I used to shy away from all forms of exposure when walking but having done the bad step on Quinag last October maybe I’m cured. Especially as I had to do it both down and up. I think it was worse going up. Still, a reason for bonus chocolate to calm the nerves!
As I mentioned before, hillwalking and radio have always been things, right back to the pre-4 ages that are before when memories generally start! I remember getting a clock radio for my 8th birthday and being thrilled to be able to find BBC Radio Manchester, Piccadilly Radio and Radio Luxembourg on it. I remember listening to The Grumbleweeds on Radio 2 on a Bang & Olufssen portable with my mum and dad on camping holidays in West Wales in the 70s. The same holidays on which I would hike public footpaths all day with my mum. Back at home, my dad took me for early morning expeditions up Teggs Nose and Shutlingsloe.
In pure amateur radio terms, I guess the radio came first. I was licensed in 2001 aged 30, and discovered SOTA in 2002 aged 32. Jimmy @M0HGY had been tagging along on all my hikes until he got licensed in 2005, so I suppose the walking came first for him!
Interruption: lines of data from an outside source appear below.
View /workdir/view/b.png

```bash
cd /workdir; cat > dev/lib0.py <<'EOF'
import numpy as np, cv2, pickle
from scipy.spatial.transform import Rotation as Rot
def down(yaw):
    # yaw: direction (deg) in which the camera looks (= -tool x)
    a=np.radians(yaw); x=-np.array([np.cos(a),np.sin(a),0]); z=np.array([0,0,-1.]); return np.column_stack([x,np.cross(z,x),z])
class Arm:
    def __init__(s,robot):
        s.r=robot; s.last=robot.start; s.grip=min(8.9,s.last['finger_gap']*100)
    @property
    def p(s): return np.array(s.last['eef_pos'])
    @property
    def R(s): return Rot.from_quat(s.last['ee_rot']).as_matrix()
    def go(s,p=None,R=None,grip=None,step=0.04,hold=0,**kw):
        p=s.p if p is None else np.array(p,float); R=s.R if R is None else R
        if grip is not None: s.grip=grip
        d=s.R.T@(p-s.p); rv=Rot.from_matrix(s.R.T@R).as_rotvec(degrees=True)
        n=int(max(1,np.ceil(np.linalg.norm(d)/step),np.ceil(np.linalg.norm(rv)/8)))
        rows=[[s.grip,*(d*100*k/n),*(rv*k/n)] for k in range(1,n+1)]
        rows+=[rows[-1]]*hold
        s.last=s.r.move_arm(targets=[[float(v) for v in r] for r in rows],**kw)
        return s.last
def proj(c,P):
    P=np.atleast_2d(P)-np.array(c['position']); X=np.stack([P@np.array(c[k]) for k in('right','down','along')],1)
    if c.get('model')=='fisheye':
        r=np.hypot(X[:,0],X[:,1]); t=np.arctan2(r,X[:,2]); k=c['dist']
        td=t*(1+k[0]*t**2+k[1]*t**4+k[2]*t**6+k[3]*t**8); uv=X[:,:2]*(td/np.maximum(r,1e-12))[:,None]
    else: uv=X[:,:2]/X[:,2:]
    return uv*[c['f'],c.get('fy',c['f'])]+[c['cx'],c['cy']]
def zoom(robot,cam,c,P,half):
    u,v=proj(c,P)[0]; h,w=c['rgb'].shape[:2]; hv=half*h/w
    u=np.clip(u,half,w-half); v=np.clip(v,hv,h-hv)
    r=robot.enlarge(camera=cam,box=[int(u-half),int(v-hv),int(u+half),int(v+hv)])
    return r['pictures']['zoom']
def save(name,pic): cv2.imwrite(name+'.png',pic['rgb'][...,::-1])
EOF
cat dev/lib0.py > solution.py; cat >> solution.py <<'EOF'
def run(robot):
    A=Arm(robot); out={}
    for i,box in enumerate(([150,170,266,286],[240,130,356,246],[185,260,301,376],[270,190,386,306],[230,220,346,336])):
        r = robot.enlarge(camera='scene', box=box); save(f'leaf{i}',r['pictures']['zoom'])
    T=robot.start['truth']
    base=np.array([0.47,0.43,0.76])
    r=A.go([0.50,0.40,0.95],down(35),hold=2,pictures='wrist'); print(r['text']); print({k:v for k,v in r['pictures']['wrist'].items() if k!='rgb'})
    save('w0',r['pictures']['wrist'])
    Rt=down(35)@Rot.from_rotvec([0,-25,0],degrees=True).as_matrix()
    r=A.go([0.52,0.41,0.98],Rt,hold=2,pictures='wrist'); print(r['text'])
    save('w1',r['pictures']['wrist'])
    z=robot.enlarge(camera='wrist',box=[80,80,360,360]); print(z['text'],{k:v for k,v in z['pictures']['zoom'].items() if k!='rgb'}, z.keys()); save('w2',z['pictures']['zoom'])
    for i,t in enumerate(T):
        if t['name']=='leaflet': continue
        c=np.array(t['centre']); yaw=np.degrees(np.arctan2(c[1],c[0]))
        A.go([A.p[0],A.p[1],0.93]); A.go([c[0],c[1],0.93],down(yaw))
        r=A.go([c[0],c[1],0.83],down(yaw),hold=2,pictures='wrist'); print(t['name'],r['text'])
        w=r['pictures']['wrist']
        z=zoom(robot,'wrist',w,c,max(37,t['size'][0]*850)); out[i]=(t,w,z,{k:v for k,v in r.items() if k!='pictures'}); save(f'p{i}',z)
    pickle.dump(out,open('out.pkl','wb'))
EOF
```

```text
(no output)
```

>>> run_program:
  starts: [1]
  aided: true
That all said, for a decade or so before SOTA and amateur radio came into my life, I had been taking my radio hobby into the hills several times every week. I was driving up to high points with a good take-off to listen for DX FM broadcast stations (community stations, pirates from Dublin or Birmingham etc). I then started taking a portable short wave receiver out with me and stringing bits of wire from my car to a footpath signpost and trying to RX DX broadcast and amateur stations - Antarctica, South America, USA etc.
When Alan @M1EYO (SOTA’s 1st ever Mountain Goat) contacted me to tell me about SOTA, it seemed such a natural thing for me to do - a mere variation on what I had already been doing for nearly half my life! But that’s when I started learning about how to do hillwalking properly, and how to do amateur radio properly!
Whether or not the step on the (easier) South ridge of Tryfan counts as a “bad” step, I doubt - but nonetheless it was bad enough for me (in the down direction) to know that I am not cured!